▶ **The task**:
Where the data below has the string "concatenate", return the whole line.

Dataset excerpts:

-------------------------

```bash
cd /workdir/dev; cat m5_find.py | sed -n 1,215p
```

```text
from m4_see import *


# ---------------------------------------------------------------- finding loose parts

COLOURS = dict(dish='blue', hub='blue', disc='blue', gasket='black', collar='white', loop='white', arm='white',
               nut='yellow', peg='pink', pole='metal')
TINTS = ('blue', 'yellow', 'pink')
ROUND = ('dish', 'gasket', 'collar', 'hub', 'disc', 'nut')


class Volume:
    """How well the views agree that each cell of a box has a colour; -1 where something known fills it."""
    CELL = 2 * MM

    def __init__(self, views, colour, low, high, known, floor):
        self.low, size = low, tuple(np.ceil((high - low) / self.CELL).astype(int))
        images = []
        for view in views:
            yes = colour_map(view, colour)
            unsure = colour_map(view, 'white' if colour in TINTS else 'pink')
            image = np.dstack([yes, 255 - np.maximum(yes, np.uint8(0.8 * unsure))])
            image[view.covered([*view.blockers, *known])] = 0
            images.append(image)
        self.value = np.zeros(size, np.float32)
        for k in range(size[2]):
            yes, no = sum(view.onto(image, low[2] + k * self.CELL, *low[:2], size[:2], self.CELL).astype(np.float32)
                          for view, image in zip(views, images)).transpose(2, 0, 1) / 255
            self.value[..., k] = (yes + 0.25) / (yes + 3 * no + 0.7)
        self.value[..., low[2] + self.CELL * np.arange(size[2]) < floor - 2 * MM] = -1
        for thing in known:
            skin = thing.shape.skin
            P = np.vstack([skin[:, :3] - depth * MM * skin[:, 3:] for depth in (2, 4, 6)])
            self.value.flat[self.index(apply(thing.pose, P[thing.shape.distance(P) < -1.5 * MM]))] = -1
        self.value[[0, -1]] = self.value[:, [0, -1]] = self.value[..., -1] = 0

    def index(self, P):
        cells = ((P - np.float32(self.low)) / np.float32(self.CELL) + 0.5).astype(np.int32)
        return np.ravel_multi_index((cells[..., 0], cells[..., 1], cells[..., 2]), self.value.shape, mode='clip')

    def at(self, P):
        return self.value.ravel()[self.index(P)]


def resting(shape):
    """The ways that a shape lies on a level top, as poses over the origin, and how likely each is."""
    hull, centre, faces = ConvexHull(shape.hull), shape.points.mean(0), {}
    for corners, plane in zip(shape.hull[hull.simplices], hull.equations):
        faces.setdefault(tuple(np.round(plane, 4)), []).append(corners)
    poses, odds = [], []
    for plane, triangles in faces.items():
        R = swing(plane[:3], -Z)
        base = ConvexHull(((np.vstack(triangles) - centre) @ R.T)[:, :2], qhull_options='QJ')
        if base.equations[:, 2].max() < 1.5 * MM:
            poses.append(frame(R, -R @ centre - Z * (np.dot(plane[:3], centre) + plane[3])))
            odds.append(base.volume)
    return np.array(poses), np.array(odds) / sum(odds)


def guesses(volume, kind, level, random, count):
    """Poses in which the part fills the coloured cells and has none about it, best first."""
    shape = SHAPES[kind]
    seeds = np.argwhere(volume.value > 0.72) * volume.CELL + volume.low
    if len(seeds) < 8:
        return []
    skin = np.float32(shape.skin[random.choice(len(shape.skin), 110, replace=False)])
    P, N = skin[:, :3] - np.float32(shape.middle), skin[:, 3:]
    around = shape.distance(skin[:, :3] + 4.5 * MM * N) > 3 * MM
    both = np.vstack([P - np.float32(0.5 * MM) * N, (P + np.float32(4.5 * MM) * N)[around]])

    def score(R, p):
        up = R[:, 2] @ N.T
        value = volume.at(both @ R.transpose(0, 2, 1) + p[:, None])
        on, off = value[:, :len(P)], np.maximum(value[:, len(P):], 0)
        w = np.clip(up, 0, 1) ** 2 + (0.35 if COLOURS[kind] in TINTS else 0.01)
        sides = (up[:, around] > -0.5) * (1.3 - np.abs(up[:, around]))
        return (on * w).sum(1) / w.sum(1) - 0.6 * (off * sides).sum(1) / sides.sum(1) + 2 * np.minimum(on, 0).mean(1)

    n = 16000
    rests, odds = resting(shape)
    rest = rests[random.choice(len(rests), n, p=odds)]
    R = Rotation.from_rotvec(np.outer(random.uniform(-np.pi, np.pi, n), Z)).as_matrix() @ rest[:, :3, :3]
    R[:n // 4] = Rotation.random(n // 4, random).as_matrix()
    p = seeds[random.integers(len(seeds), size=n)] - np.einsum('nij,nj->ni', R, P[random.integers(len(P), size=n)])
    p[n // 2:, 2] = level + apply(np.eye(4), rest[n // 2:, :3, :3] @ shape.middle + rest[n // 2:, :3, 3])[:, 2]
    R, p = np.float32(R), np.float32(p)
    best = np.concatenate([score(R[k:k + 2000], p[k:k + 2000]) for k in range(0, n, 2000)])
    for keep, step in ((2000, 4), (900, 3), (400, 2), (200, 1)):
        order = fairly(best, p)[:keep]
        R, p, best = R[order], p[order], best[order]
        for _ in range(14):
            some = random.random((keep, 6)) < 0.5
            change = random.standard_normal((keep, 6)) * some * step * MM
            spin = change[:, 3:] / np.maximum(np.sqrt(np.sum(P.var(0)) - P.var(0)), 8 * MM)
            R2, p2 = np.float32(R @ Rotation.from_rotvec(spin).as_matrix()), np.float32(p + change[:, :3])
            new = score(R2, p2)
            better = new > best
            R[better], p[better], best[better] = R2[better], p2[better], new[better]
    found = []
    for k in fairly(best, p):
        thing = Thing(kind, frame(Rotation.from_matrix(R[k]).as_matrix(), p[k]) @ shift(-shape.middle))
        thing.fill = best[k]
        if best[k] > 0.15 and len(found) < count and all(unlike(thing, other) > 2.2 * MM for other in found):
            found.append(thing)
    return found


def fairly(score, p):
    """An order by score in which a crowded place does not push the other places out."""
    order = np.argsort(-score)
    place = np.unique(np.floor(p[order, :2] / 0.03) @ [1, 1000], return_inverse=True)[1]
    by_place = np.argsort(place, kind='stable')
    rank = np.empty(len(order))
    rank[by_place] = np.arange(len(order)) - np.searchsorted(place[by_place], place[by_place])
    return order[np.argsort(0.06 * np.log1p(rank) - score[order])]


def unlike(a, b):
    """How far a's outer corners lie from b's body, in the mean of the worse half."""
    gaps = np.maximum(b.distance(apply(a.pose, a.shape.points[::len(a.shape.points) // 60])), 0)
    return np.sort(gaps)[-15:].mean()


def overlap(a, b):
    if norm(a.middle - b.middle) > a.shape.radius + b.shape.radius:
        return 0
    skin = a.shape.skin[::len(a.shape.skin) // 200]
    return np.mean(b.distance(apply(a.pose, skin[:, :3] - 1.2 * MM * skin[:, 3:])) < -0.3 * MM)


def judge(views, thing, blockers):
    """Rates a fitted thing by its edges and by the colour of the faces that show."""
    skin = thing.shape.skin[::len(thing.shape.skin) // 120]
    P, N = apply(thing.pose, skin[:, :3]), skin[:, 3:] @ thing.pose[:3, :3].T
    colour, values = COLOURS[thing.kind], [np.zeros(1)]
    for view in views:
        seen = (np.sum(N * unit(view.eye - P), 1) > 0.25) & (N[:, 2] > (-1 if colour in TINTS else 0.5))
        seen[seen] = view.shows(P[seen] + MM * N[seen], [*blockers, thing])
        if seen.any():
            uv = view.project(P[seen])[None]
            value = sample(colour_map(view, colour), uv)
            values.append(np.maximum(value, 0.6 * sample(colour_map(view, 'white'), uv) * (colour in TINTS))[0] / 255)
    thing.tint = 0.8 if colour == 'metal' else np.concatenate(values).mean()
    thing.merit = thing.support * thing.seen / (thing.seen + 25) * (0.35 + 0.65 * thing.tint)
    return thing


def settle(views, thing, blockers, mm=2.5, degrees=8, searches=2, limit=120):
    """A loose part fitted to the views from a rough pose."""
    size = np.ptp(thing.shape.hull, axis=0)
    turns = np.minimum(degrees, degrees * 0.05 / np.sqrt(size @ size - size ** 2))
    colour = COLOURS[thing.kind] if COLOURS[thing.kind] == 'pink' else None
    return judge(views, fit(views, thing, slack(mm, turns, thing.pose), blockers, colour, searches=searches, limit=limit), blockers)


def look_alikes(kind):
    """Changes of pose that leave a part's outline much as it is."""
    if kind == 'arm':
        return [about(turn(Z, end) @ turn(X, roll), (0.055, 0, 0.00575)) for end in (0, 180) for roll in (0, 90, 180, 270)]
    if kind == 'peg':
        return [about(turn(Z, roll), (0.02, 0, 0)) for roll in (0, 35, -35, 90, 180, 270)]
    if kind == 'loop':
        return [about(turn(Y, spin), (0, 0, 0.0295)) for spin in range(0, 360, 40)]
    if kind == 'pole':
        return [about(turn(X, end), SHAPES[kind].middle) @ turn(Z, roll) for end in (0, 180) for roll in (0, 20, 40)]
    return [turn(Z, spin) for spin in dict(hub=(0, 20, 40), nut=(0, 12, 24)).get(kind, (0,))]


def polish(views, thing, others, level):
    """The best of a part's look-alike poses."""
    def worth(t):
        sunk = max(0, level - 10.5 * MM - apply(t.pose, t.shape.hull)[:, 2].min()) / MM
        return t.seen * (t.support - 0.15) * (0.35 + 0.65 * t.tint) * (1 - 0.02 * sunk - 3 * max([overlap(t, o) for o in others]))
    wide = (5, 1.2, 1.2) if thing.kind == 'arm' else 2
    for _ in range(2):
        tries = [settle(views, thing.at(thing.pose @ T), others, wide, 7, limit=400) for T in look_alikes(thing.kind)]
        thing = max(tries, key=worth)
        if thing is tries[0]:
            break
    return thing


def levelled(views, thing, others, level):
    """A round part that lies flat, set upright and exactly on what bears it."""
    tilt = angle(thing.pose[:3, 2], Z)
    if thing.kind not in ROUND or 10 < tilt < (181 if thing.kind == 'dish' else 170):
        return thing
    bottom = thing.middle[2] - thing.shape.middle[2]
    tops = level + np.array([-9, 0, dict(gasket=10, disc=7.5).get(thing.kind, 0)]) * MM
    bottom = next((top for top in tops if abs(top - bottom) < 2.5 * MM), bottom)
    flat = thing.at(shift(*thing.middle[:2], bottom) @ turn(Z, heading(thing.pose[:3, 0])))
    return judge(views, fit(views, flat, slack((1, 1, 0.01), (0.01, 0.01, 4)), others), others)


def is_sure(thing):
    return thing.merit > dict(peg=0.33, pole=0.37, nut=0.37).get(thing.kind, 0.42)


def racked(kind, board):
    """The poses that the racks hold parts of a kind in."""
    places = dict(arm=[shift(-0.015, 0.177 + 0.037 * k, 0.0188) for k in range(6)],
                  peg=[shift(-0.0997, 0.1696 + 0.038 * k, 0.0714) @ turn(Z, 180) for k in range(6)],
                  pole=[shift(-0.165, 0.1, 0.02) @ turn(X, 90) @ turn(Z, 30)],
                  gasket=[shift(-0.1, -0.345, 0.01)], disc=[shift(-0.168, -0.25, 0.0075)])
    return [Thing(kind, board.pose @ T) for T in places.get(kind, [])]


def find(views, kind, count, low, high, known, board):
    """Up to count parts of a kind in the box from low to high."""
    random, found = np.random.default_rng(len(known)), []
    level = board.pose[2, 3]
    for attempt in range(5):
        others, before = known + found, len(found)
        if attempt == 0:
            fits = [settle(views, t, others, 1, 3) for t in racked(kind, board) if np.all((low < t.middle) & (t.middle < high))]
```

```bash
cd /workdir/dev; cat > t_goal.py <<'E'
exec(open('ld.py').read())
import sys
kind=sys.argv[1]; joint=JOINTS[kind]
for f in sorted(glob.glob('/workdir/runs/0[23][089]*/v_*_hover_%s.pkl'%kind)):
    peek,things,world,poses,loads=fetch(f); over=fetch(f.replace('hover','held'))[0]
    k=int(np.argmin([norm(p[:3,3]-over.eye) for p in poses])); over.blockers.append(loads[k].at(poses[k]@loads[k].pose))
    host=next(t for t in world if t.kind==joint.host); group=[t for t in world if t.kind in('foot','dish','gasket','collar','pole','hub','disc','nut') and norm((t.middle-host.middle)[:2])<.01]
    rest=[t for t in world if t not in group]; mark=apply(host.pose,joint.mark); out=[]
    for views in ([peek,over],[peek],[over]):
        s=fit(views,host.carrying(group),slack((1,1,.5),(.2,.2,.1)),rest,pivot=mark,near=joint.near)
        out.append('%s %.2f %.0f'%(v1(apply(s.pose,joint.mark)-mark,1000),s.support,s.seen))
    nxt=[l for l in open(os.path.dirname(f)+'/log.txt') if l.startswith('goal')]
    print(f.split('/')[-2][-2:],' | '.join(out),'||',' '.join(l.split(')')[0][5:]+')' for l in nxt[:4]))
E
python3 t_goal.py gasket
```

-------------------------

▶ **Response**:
    best = np.concatenate([score(R[k:k + 2000], p[k:k + 2000]) for k in range(0, n, 2000)])
    thing.tint = 0.8 if colour == 'metal' else np.concatenate(values).mean()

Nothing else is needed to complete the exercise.